Вместо ответа Рагхан только тихо простонал:
- Ненавижу тебя… Всегда буду ненавидеть.
- Ты всё равно ничего не сможешь сделать со мной, - зло усмехнулся Хозяин, разворачиваясь к выходу из грота. – Или готов заплатить цену?
Ледяные клешни страха стиснули сердце.
- Нет! Нет, мой господин! – И Рагхан упал в ноги Эйнлиэту, едва слышно умоляя: - Только не эту цену…
С наступлением утра и ужас, и гнев поутихли в разорённой душе, и Рагхан всё-таки решился ещё раз навестить пленницу, хоть до сих пор не понимал, зачем делает это. У самой двери темницы вождь остановился, поднося к замку тяжёлый ключ.

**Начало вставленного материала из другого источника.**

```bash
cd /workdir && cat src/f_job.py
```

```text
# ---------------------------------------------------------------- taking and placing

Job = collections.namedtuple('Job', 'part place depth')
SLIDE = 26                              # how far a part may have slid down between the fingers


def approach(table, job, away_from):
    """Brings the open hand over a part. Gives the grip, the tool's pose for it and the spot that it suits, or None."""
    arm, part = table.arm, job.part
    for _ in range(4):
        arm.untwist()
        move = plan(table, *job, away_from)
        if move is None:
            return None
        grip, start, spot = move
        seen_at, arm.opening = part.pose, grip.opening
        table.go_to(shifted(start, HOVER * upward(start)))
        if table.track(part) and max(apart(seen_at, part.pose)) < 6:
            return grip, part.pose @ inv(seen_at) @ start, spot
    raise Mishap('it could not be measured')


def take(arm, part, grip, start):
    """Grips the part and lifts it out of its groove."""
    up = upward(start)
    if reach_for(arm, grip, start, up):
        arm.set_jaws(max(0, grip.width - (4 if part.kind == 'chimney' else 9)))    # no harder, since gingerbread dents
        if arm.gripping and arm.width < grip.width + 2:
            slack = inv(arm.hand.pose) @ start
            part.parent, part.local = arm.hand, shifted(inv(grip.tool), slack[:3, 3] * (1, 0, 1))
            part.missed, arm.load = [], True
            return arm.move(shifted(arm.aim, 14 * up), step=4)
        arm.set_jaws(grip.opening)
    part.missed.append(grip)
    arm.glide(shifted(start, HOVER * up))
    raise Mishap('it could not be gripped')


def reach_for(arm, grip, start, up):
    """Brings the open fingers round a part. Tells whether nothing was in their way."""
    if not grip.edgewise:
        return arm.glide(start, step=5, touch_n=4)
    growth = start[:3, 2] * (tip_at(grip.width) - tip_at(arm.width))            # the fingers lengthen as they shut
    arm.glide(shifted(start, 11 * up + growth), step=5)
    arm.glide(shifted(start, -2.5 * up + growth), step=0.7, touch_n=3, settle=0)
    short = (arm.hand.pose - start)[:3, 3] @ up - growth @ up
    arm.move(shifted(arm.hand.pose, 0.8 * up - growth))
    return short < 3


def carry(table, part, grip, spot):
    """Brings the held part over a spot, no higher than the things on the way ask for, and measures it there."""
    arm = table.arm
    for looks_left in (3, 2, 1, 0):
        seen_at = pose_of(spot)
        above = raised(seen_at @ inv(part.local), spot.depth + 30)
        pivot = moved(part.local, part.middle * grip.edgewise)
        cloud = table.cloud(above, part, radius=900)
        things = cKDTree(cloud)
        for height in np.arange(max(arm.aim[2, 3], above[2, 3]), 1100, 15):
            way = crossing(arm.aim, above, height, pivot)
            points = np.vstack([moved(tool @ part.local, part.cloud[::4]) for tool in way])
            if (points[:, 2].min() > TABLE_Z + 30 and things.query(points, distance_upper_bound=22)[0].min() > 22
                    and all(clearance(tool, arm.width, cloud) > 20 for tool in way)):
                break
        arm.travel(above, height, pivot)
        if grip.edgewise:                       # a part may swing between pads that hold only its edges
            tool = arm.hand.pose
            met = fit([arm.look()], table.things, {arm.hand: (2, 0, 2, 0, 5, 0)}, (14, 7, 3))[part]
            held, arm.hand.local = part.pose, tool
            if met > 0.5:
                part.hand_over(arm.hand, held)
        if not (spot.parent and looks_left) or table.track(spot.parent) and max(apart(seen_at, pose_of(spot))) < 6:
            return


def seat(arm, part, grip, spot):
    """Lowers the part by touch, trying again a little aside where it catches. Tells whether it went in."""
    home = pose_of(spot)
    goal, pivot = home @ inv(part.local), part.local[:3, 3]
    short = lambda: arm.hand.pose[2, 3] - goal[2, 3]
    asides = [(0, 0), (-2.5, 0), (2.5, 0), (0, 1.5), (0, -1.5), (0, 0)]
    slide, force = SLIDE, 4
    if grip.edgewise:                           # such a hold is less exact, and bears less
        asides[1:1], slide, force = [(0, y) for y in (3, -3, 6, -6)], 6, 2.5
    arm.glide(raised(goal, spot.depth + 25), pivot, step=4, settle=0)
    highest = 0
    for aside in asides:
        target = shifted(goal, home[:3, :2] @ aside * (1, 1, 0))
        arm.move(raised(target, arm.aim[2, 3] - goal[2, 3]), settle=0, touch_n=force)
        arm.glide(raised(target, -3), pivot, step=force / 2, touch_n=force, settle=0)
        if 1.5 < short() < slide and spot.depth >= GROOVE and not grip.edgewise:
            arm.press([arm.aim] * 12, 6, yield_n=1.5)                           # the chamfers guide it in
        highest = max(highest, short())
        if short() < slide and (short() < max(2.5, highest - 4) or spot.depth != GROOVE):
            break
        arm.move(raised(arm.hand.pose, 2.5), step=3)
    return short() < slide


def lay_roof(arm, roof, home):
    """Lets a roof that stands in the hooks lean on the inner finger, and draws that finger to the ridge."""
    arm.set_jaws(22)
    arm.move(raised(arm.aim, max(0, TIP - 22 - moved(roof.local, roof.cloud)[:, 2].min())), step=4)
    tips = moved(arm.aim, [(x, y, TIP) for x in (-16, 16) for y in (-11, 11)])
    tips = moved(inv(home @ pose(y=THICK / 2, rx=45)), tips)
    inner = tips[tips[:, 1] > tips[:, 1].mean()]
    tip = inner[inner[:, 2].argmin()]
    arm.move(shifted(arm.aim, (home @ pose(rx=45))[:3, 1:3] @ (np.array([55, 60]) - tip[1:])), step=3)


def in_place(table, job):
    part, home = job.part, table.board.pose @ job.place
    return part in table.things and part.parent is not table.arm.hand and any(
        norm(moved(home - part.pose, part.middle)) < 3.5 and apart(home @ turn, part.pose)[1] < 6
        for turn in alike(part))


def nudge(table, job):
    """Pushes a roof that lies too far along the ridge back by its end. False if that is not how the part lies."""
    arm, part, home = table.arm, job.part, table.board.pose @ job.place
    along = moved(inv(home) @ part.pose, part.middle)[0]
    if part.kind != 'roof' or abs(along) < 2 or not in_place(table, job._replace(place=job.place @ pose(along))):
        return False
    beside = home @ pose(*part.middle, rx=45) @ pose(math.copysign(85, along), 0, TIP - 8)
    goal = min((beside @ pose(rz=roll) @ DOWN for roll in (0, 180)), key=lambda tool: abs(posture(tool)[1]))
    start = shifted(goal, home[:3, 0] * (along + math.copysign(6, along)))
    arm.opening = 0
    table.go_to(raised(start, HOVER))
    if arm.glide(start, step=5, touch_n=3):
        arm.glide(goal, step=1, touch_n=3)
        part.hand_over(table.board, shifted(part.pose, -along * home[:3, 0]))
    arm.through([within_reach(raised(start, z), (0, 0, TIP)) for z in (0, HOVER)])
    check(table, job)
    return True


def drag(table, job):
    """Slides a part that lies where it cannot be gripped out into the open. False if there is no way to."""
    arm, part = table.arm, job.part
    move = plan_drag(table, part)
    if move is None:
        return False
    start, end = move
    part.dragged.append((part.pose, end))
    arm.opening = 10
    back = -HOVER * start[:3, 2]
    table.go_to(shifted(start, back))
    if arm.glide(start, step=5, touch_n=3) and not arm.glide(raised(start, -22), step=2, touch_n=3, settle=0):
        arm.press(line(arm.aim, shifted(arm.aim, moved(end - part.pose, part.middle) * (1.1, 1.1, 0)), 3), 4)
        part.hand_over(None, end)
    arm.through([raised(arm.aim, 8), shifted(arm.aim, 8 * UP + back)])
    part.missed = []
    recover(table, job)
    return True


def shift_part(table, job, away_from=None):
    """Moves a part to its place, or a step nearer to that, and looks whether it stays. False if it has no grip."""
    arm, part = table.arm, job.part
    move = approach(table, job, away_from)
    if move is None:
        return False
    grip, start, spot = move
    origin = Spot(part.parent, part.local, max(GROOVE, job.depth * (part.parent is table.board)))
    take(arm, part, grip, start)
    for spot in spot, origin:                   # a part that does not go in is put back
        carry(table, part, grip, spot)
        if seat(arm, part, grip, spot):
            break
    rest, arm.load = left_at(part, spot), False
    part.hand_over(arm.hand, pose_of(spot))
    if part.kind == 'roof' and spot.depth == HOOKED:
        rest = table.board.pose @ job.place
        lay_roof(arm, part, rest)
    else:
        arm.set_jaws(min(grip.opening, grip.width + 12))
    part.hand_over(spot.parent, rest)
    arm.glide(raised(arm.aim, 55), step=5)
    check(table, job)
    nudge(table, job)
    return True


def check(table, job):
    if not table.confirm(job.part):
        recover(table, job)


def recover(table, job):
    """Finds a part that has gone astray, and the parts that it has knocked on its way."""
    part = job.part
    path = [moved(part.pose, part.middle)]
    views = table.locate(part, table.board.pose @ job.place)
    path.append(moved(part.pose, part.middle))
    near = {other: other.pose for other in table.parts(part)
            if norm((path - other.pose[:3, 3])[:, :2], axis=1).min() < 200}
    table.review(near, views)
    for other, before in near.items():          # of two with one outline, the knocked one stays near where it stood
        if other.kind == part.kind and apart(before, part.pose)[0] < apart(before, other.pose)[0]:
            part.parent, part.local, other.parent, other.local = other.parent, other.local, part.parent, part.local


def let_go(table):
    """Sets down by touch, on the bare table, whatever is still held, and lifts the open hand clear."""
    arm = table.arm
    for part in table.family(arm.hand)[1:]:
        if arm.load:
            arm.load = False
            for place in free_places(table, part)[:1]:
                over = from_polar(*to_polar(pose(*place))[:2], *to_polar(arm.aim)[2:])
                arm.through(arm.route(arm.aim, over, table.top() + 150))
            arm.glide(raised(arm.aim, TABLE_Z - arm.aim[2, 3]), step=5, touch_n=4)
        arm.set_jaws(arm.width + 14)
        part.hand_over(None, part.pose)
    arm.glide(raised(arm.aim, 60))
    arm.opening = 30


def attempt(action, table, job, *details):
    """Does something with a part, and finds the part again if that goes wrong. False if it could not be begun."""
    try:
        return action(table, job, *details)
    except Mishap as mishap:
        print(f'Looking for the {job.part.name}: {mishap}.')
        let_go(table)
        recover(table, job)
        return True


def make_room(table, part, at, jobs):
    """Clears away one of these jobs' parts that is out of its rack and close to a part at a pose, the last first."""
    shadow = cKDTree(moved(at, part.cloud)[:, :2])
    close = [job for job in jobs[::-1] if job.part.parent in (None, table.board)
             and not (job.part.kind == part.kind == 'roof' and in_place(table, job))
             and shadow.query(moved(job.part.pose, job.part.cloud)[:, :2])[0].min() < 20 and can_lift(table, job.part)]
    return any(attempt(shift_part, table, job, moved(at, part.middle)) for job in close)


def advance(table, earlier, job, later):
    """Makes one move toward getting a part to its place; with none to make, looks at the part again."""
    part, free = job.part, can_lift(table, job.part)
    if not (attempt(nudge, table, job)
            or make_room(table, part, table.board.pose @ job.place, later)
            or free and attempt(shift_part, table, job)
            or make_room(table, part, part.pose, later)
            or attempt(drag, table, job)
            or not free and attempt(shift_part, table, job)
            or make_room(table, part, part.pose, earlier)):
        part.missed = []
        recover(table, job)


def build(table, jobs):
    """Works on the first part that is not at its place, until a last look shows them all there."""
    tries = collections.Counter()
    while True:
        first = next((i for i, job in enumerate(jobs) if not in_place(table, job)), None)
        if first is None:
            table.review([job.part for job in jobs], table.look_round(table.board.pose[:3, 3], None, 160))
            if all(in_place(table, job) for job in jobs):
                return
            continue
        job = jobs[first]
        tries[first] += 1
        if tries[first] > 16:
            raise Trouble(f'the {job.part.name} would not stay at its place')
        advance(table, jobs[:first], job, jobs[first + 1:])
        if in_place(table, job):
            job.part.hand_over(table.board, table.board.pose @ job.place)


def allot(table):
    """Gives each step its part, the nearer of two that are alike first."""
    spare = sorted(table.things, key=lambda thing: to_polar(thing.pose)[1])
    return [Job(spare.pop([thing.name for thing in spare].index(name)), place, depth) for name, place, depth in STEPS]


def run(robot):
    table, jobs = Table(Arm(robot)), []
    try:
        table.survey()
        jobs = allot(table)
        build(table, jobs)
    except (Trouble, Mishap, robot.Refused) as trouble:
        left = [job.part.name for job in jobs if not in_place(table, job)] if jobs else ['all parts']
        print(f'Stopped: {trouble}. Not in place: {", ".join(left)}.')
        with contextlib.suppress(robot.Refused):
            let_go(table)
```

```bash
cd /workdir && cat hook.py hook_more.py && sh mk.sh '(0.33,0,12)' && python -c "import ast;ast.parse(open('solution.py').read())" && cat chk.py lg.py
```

Почему? Неужели просто потому, что она когда-то заменила мать Сильфарину? Рагхан начинал злиться на самого себя. А причём тут вообще Сильфарин? С чего они тогда решили, что могли быть… братьями? Глупые маленькие дети… Им было страшно в одиночестве ждать смерти, страшно выносить гнев крихтайнов, страшно, наконец, просто умирать… Вот они и набросились друг на друга, как набрасываются на лучшего друга, только-только вернувшегося из дальнего странствия. Глупые…
Сильфарин тут совершенно ни при чём. Кто сказал, что они братья? Они друг другу чужие, они – враги! И кроме вражды их ничто не должно объединять. Ничто! Надо навсегда отрезать от себя воспоминания о тех братских чувствах. И никогда не вспоминать.